Today's announcement marks the second announcement of Water Infrastructure Improvement Grant (WIIA) awards this calendar year, bringing EFC's total state water infrastructure grant awards to nearly $900 million in 2022. Under the leadership of Governor Hochul, WIIA and IMG grants totaling $600 million were announced in April.

Lists of awardees are available by program:

    Water Infrastructure Improvement (WIIA) and Intermunicipal Grants (IMG): 73 projects awarded $279.3 million

    Green Innovation Grant Program (GIGP): 8 projects awarded $15.8 million

    Engineering Planning Grants (EPG): 70 projects awarded $3 million

Environmental Facilities Corporation President & CEO Maureen A. Coleman said, "EFC's grants are a hallmark of New York State's robust, nation-leading investment in the environment, which will help municipalities affordably invest in water infrastructure improvement projects. Not only do these grants help get shovels in the ground for 81 water quality projects across New York State, but the engineering planning grants will also help tee up 70 fiscally sound and well-designed projects. EFC is pleased to award more than half of the total grant funding to disadvantaged communities and further Governor Hochul's commitment to environmental justice."
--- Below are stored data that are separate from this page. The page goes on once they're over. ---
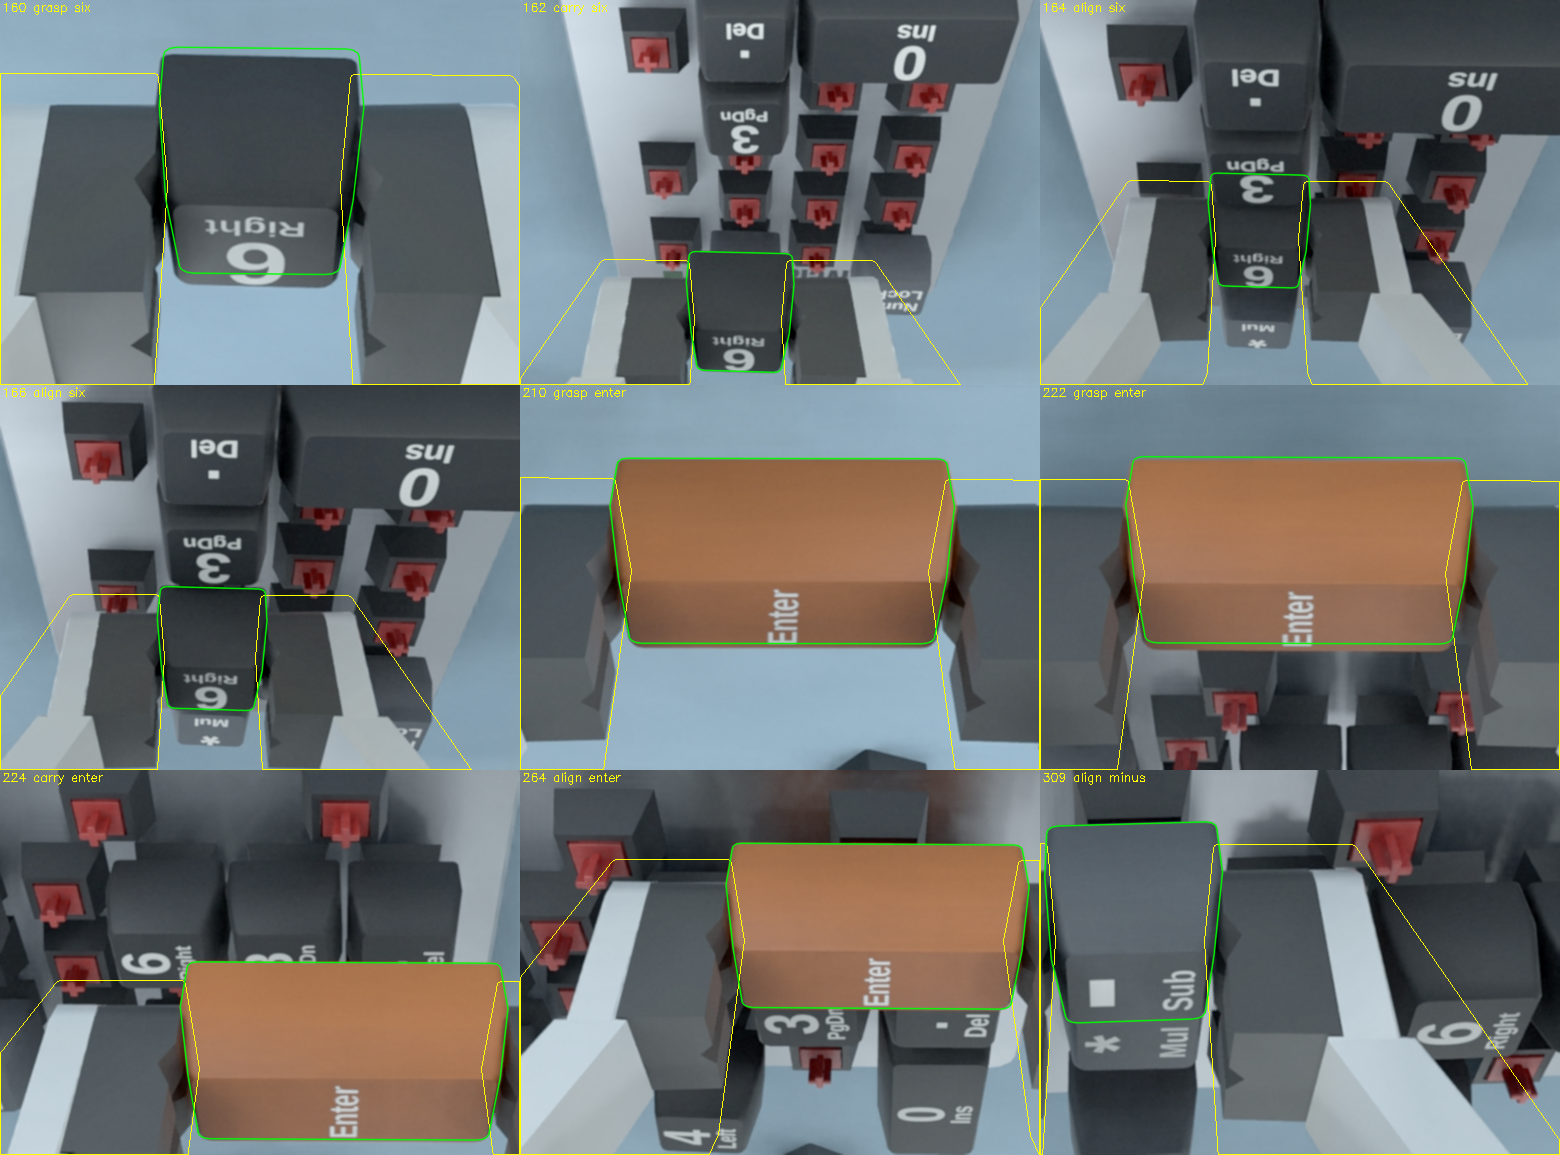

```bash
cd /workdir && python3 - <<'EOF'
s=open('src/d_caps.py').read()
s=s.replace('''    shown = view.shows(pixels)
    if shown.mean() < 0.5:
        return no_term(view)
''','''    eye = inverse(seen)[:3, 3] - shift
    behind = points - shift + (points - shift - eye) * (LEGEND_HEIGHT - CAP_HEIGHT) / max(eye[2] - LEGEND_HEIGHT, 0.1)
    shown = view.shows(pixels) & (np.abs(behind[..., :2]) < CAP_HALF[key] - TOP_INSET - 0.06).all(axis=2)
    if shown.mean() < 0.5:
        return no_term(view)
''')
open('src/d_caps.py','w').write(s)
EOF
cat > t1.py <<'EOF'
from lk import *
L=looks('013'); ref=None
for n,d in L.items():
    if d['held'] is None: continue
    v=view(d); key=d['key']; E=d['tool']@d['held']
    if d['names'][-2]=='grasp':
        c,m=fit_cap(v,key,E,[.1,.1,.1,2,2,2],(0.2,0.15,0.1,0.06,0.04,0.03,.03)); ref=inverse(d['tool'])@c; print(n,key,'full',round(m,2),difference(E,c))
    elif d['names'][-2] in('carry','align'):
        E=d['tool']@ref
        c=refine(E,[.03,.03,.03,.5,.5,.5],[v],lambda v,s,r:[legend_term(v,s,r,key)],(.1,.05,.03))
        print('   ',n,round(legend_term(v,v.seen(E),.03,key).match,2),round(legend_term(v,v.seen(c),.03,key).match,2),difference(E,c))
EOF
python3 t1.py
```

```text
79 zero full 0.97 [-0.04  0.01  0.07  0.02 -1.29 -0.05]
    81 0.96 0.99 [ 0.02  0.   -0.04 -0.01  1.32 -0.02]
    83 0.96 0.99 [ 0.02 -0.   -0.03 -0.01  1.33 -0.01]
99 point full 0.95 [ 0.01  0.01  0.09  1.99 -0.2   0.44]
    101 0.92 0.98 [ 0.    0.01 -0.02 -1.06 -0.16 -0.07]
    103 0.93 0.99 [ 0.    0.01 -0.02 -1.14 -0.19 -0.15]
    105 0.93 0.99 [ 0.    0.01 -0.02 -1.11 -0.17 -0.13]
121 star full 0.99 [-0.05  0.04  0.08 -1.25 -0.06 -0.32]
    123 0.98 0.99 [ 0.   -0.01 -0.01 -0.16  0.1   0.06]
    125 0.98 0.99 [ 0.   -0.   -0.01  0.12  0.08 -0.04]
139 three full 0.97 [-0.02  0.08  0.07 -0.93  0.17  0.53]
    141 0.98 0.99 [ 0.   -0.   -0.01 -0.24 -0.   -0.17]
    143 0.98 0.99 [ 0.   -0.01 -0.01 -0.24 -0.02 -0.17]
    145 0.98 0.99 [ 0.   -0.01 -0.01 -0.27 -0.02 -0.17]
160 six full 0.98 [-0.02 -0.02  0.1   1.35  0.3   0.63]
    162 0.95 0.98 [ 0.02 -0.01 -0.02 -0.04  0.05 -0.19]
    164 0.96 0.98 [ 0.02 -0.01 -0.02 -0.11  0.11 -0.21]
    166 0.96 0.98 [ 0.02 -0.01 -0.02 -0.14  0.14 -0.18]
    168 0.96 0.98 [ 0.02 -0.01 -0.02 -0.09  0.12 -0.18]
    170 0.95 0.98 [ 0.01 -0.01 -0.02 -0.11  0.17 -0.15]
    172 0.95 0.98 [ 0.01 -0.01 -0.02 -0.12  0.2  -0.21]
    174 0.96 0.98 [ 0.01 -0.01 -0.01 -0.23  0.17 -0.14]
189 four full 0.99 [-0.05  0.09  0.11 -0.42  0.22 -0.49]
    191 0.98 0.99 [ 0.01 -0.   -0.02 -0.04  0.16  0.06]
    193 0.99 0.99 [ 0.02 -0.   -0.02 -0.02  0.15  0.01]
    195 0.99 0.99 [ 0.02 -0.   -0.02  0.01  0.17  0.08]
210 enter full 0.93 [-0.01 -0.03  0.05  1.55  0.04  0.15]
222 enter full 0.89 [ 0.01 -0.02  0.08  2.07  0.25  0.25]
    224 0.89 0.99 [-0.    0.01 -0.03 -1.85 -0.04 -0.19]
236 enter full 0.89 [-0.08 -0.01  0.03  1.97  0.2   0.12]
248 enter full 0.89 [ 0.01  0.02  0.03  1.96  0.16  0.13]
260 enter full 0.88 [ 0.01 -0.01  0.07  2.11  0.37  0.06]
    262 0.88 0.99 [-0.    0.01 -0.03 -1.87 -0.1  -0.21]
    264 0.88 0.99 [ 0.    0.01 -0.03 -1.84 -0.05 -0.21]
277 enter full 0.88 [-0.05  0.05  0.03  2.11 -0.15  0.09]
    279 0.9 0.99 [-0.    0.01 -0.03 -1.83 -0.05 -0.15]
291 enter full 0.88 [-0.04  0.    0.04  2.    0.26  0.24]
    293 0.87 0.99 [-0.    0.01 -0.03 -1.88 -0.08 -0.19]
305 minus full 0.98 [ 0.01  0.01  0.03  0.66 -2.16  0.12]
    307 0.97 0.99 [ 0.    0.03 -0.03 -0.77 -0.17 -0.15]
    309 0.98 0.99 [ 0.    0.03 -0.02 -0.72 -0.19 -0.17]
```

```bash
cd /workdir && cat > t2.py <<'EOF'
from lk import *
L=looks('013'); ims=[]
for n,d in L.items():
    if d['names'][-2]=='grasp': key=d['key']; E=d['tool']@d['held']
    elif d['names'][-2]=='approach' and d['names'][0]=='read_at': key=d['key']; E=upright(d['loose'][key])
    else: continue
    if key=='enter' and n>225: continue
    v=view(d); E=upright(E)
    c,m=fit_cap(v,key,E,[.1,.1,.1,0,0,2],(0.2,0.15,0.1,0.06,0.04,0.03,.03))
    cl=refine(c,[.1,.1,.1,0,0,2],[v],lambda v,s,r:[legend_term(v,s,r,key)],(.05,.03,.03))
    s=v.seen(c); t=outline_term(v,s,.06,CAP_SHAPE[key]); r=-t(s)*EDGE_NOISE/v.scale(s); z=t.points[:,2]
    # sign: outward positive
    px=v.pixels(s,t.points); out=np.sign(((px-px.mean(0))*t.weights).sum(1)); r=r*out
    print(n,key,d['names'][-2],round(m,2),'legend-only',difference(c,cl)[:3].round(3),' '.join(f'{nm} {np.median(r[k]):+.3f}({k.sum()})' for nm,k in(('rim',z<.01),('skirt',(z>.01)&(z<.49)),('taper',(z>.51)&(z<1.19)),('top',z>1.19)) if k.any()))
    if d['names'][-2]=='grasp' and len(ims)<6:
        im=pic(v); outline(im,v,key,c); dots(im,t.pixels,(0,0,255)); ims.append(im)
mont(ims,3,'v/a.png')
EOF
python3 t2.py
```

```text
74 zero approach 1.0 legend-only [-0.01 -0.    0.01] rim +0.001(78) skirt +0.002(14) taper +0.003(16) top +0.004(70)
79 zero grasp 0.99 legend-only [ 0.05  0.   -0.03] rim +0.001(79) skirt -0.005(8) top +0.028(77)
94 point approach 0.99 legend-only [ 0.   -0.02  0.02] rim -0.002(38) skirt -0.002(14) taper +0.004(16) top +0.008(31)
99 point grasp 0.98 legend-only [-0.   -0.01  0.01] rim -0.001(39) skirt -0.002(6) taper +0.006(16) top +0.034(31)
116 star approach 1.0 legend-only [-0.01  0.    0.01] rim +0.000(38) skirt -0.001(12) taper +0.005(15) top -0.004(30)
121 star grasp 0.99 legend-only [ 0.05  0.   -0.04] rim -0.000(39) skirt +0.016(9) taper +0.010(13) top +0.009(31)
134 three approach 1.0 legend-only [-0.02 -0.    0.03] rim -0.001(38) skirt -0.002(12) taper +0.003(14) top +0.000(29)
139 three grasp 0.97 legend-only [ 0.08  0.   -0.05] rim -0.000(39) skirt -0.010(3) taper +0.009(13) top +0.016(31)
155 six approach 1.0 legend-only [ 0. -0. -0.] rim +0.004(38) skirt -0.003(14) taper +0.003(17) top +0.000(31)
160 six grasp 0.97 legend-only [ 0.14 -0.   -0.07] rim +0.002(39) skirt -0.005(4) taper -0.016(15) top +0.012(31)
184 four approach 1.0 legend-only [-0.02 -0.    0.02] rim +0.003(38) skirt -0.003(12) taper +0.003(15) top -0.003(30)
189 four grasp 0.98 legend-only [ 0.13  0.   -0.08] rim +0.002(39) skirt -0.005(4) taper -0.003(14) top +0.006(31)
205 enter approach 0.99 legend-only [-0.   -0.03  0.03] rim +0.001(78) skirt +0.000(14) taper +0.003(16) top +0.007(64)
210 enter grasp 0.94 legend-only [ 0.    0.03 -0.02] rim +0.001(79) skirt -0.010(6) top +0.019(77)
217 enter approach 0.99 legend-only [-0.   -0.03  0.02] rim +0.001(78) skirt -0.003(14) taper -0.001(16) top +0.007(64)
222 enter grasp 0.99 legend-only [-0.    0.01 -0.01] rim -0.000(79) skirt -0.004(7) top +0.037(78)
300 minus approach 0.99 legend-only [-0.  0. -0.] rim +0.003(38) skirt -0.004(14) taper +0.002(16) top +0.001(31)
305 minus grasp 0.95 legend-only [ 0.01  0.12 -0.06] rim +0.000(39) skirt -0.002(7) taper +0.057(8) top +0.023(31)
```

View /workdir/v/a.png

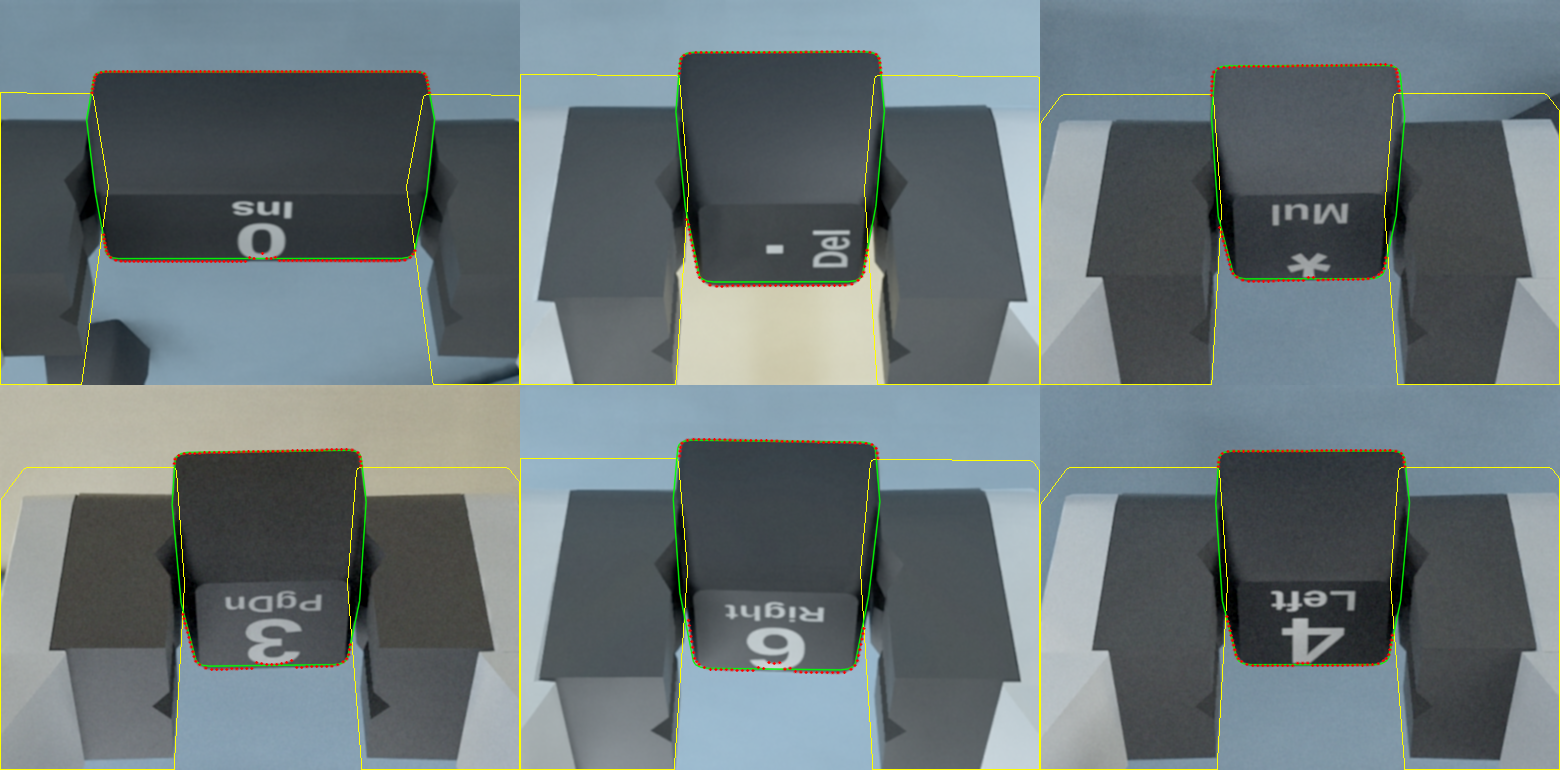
Department of Environmental Conservation Commissioner and Environmental Facilities Corporation Board Chair Basil Seggos said, "Repairing and enhancing aging water infrastructure not only protects water quality, it improves habitats and strengthens the ability of communities to address climate impacts by adapting to severe storms and flooding. The investments made by Governor Hochul in this year's budget and the substantial grant funding awarded today are ensuring these critical upgrades are implemented and will benefit public health and our environment for generations to come."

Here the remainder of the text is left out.